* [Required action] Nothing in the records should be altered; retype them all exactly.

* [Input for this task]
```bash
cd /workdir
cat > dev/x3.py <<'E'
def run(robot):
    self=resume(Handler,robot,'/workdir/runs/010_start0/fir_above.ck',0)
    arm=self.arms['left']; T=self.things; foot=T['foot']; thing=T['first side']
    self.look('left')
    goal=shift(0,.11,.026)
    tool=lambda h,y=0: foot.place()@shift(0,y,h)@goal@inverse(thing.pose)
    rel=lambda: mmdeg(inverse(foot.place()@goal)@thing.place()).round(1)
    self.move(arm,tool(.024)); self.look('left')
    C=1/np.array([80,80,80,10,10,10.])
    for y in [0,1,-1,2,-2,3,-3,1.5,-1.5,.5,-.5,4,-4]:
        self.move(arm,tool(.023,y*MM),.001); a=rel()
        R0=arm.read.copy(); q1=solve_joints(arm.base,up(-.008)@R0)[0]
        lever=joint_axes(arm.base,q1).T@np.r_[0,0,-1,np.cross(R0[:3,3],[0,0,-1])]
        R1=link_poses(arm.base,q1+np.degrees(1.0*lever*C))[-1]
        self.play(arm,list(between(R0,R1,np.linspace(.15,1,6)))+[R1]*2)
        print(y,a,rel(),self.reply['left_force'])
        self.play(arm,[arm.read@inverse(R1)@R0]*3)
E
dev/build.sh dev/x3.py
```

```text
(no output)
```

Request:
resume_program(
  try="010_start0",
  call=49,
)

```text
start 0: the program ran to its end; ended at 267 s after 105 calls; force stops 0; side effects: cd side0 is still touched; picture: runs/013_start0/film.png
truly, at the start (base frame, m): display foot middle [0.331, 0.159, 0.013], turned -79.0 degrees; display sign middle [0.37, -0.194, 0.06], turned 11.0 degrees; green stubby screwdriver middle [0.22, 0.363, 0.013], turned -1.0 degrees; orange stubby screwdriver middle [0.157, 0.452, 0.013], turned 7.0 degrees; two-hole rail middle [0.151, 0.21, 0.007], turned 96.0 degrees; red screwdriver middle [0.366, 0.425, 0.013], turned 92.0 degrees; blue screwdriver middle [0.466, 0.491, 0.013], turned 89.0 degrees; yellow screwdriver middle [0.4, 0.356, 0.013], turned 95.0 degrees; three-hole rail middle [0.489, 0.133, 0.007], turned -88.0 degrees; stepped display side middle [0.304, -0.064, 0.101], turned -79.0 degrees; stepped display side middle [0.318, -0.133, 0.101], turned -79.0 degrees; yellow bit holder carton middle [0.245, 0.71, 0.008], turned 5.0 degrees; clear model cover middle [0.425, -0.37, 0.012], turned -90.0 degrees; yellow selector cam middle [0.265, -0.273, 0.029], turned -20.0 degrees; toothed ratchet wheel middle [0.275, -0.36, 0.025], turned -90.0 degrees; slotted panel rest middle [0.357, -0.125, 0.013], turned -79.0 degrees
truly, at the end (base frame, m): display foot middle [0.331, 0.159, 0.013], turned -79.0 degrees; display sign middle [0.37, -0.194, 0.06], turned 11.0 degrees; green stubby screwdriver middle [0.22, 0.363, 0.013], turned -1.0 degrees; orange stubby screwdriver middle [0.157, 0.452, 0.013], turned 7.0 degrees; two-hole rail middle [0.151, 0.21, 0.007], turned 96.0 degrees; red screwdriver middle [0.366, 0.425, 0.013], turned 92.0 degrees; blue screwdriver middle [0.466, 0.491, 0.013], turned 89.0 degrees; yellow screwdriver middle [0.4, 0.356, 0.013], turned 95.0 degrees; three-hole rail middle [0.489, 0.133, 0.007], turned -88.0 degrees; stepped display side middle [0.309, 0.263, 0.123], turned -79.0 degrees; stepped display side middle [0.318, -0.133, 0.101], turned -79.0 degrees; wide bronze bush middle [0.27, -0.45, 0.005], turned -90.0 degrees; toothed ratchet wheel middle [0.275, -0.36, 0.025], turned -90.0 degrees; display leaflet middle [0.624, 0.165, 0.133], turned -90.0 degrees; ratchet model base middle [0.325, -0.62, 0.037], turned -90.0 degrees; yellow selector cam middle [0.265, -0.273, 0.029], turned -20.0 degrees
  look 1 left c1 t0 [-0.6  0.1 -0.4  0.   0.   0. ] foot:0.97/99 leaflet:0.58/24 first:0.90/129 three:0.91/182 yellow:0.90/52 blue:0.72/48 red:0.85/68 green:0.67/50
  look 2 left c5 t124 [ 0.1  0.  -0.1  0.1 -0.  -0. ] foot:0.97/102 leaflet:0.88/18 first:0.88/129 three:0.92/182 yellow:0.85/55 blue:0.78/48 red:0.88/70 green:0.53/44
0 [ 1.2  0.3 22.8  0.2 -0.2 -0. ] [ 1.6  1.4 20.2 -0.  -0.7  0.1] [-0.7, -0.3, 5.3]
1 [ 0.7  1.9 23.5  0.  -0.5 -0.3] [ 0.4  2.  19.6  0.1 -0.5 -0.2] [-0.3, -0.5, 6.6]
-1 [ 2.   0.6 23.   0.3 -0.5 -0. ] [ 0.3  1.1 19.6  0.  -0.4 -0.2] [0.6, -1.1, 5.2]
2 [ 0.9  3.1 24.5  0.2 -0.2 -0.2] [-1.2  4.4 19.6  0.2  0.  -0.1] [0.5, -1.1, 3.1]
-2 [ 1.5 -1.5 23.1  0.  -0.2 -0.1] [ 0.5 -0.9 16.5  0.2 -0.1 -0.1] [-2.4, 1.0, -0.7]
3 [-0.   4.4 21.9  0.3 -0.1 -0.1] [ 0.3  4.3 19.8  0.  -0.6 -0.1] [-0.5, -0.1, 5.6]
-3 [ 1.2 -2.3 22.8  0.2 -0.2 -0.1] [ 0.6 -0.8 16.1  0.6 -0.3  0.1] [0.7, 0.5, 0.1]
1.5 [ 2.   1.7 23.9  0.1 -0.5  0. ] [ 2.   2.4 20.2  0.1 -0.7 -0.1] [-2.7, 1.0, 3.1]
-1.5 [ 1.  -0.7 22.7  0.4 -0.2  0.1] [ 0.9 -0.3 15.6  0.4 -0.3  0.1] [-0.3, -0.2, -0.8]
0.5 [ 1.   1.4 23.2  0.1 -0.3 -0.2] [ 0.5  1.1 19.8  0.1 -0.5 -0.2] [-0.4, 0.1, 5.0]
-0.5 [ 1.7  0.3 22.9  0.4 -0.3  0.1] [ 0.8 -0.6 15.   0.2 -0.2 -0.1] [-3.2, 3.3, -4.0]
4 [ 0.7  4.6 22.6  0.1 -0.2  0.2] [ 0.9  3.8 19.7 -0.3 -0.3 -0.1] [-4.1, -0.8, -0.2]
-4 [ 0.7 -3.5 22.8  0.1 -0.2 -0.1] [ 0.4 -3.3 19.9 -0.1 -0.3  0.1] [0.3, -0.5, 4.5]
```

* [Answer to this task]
```bash
cd /workdir
cat > dev/x3.py <<'E'
def run(robot):
    self=resume(Handler,robot,'/workdir/runs/010_start0/fir_above.ck',0)
    arm=self.arms['left']; T=self.things; foot=T['foot']; thing=T['first side']
    self.look('left')
    goal=shift(0,.11,.026)
    tool=lambda h,y=0: foot.place()@shift(0,y,h)@goal@inverse(thing.pose)
    rel=lambda: mmdeg(inverse(foot.place()@goal)@thing.place()).round(1)
    self.move(arm,tool(.024)); self.look('left')
    C=1/np.array([80,80,80,10,10,10.])
    for y in [0,1,-1,2,-2,3,-3,1.5,-1.5,.5,-.5,4,-4]:
        self.move(arm,tool(.023,y*MM),.001); a=rel()
        R0=arm.read.copy(); q1=solve_joints(arm.base,up(-.008)@R0)[0]
        lever=joint_axes(arm.base,q1).T@np.r_[0,0,-1,np.cross(R0[:3,3],[0,0,-1])]
        R1=link_poses(arm.base,q1+np.degrees(1.0*lever*C))[-1]
        self.play(arm,list(between(R0,R1,np.linspace(.15,1,6)))+[R1]*2)
        print(y,a,rel(),self.reply['left_force'])
        self.play(arm,[arm.read@inverse(R1)@R0]*3)
E
dev/build.sh dev/x3.py
```

```text
(no output)
```

Request:
resume_program(
  try="010_start0",
  call=49,
)

```text
start 0: the program ran to its end; ended at 267 s after 105 calls; force stops 0; side effects: cd side0 is still touched; picture: runs/013_start0/film.png
truly, at the start (base frame, m): display foot middle [0.331, 0.159, 0.013], turned -79.0 degrees; display sign middle [0.37, -0.194, 0.06], turned 11.0 degrees; green stubby screwdriver middle [0.22, 0.363, 0.013], turned -1.0 degrees; orange stubby screwdriver middle [0.157, 0.452, 0.013], turned 7.0 degrees; two-hole rail middle [0.151, 0.21, 0.007], turned 96.0 degrees; red screwdriver middle [0.366, 0.425, 0.013], turned 92.0 degrees; blue screwdriver middle [0.466, 0.491, 0.013], turned 89.0 degrees; yellow screwdriver middle [0.4, 0.356, 0.013], turned 95.0 degrees; three-hole rail middle [0.489, 0.133, 0.007], turned -88.0 degrees; stepped display side middle [0.304, -0.064, 0.101], turned -79.0 degrees; stepped display side middle [0.318, -0.133, 0.101], turned -79.0 degrees; yellow bit holder carton middle [0.245, 0.71, 0.008], turned 5.0 degrees; clear model cover middle [0.425, -0.37, 0.012], turned -90.0 degrees; yellow selector cam middle [0.265, -0.273, 0.029], turned -20.0 degrees; toothed ratchet wheel middle [0.275, -0.36, 0.025], turned -90.0 degrees; slotted panel rest middle [0.357, -0.125, 0.013], turned -79.0 degrees
truly, at the end (base frame, m): display foot middle [0.331, 0.159, 0.013], turned -79.0 degrees; display sign middle [0.37, -0.194, 0.06], turned 11.0 degrees; green stubby screwdriver middle [0.22, 0.363, 0.013], turned -1.0 degrees; orange stubby screwdriver middle [0.157, 0.452, 0.013], turned 7.0 degrees; two-hole rail middle [0.151, 0.21, 0.007], turned 96.0 degrees; red screwdriver middle [0.366, 0.425, 0.013], turned 92.0 degrees; blue screwdriver middle [0.466, 0.491, 0.013], turned 89.0 degrees; yellow screwdriver middle [0.4, 0.356, 0.013], turned 95.0 degrees; three-hole rail middle [0.489, 0.133, 0.007], turned -88.0 degrees; stepped display side middle [0.309, 0.263, 0.123], turned -79.0 degrees; stepped display side middle [0.318, -0.133, 0.101], turned -79.0 degrees; wide bronze bush middle [0.27, -0.45, 0.005], turned -90.0 degrees; toothed ratchet wheel middle [0.275, -0.36, 0.025], turned -90.0 degrees; display leaflet middle [0.624, 0.165, 0.133], turned -90.0 degrees; ratchet model base middle [0.325, -0.62, 0.037], turned -90.0 degrees; yellow selector cam middle [0.265, -0.273, 0.029], turned -20.0 degrees
  look 1 left c1 t0 [-0.6  0.1 -0.4  0.   0.   0. ] foot:0.97/99 leaflet:0.58/24 first:0.90/129 three:0.91/182 yellow:0.90/52 blue:0.72/48 red:0.85/68 green:0.67/50
  look 2 left c5 t124 [ 0.1  0.  -0.1  0.1 -0.  -0. ] foot:0.97/102 leaflet:0.88/18 first:0.88/129 three:0.92/182 yellow:0.85/55 blue:0.78/48 red:0.88/70 green:0.53/44
0 [ 1.2  0.3 22.8  0.2 -0.2 -0. ] [ 1.6  1.4 20.2 -0.  -0.7  0.1] [-0.7, -0.3, 5.3]
1 [ 0.7  1.9 23.5  0.  -0.5 -0.3] [ 0.4  2.  19.6  0.1 -0.5 -0.2] [-0.3, -0.5, 6.6]
-1 [ 2.   0.6 23.   0.3 -0.5 -0. ] [ 0.3  1.1 19.6  0.  -0.4 -0.2] [0.6, -1.1, 5.2]
2 [ 0.9  3.1 24.5  0.2 -0.2 -0.2] [-1.2  4.4 19.6  0.2  0.  -0.1] [0.5, -1.1, 3.1]
-2 [ 1.5 -1.5 23.1  0.  -0.2 -0.1] [ 0.5 -0.9 16.5  0.2 -0.1 -0.1] [-2.4, 1.0, -0.7]
3 [-0.   4.4 21.9  0.3 -0.1 -0.1] [ 0.3  4.3 19.8  0.  -0.6 -0.1] [-0.5, -0.1, 5.6]
-3 [ 1.2 -2.3 22.8  0.2 -0.2 -0.1] [ 0.6 -0.8 16.1  0.6 -0.3  0.1] [0.7, 0.5, 0.1]
1.5 [ 2.   1.7 23.9  0.1 -0.5  0. ] [ 2.   2.4 20.2  0.1 -0.7 -0.1] [-2.7, 1.0, 3.1]
-1.5 [ 1.  -0.7 22.7  0.4 -0.2  0.1] [ 0.9 -0.3 15.6  0.4 -0.3  0.1] [-0.3, -0.2, -0.8]
0.5 [ 1.   1.4 23.2  0.1 -0.3 -0.2] [ 0.5  1.1 19.8  0.1 -0.5 -0.2] [-0.4, 0.1, 5.0]
-0.5 [ 1.7  0.3 22.9  0.4 -0.3  0.1] [ 0.8 -0.6 15.   0.2 -0.2 -0.1] [-3.2, 3.3, -4.0]
4 [ 0.7  4.6 22.6  0.1 -0.2  0.2] [ 0.9  3.8 19.7 -0.3 -0.3 -0.1] [-4.1, -0.8, -0.2]
-4 [ 0.7 -3.5 22.8  0.1 -0.2 -0.1] [ 0.4 -3.3 19.9 -0.1 -0.3  0.1] [0.3, -0.5, 4.5]
```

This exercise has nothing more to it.